I'm currently unconvinced either way on this matter. However, enough arguments have been raised that I think this is worth the time of every reader to think a good deal about.
http://nothingismere.com/2014/11/12/inhuman-altruism-inferential-gap-or-motivational-gap/
This article heavily implies that every LessWronger is a preference utilitarian, and values the wellbeing, happiness, and non-suffering of ever sentient (i.e. non-p-zombie) being. Neither of that is fully true for me, and as this ad-hoc survey - https://www.facebook.com/yudkowsky/posts/10152860272949228 - seems to suggest, I may not be alone in that. Namely, I'm actually pretty much OK with animal suffering. I generally don't empathize all that much, but there a lot of even completely selfish reasons to be nice to humans, whereas it's not really the case for animals. As for non-human intelligent beings - I'll figure that once I meet them, or the probability of such encounter gets somewhat realistic; currently there's too much ambiguity about them.

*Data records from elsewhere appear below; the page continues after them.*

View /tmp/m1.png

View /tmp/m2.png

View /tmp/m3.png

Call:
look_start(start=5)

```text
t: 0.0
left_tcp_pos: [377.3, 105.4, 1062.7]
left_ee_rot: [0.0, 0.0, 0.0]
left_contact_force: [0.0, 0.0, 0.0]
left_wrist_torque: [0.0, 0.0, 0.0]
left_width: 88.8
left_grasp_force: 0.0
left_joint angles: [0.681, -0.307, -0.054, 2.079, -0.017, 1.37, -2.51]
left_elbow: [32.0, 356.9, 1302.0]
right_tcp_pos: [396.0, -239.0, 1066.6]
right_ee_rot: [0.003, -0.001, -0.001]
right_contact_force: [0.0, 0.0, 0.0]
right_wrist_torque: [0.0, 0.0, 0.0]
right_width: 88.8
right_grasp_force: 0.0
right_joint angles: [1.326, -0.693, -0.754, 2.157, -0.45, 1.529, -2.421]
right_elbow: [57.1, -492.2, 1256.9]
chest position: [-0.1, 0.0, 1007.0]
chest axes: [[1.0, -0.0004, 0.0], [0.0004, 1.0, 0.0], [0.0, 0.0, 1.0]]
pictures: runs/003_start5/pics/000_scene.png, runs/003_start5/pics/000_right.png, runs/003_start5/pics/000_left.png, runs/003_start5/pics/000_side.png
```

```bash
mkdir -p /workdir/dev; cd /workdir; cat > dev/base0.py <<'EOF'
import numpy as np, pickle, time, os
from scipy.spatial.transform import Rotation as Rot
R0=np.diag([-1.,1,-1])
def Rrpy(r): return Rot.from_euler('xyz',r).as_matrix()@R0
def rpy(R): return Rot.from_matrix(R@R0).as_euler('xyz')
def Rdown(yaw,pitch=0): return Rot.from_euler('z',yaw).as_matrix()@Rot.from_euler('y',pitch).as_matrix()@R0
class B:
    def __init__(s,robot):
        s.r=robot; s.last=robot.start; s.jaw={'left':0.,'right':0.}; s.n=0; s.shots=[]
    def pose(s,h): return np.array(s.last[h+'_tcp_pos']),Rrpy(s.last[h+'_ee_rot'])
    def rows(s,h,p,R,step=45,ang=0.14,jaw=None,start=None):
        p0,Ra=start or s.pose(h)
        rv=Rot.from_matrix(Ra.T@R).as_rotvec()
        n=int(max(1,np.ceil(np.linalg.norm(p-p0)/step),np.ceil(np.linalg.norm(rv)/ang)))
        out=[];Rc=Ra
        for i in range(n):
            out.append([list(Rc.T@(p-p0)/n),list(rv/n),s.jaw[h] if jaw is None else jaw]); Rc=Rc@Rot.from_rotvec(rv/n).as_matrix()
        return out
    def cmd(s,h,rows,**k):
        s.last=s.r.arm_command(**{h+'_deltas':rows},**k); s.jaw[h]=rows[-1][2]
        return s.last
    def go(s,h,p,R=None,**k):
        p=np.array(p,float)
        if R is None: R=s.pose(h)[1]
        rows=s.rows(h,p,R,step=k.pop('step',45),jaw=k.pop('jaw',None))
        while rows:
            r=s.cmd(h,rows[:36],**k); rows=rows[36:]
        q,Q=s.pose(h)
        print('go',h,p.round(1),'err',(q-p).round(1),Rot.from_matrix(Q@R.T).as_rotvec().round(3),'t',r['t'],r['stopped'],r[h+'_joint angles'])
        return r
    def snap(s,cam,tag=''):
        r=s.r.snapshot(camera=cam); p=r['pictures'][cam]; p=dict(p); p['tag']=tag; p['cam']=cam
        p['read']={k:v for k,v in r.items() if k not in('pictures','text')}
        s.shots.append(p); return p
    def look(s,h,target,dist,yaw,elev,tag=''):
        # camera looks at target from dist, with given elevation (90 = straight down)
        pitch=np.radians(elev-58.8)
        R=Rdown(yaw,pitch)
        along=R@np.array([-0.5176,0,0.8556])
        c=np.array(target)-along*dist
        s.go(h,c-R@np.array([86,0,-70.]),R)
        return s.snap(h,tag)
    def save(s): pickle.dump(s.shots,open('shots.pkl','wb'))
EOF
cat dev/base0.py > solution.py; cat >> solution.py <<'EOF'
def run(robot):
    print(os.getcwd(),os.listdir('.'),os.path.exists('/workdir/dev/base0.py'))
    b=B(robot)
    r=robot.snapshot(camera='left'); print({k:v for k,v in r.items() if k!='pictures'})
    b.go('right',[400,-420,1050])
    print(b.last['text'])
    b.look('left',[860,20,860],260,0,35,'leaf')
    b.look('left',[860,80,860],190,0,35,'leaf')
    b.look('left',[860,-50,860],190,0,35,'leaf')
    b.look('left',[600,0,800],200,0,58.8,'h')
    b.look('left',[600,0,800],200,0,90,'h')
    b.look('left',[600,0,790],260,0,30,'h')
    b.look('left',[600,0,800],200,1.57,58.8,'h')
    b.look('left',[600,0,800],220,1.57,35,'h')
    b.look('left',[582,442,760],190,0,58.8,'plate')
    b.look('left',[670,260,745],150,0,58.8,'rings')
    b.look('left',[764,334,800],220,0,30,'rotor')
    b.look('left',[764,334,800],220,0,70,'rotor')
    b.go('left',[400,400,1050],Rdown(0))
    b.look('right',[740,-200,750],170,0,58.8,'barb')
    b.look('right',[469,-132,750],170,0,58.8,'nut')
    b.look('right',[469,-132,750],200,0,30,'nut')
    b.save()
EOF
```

I was mainly talking about LessWrongers who care about others (for not-purely-selfish reasons). This is a much milder demand than preference utilitarianism. I'm surprised to hear you don't care about others' well-being -- not even on a system 2 level, setting aside whether you feel swept up in a passionate urge to prevent suffering.
Let me see if I can better understand your position by asking a few questions. Assuming no selfish benefits accrued to you, would you sacrifice a small amount of your own happiness to prevent the torture of an atom-by-atom replica of you?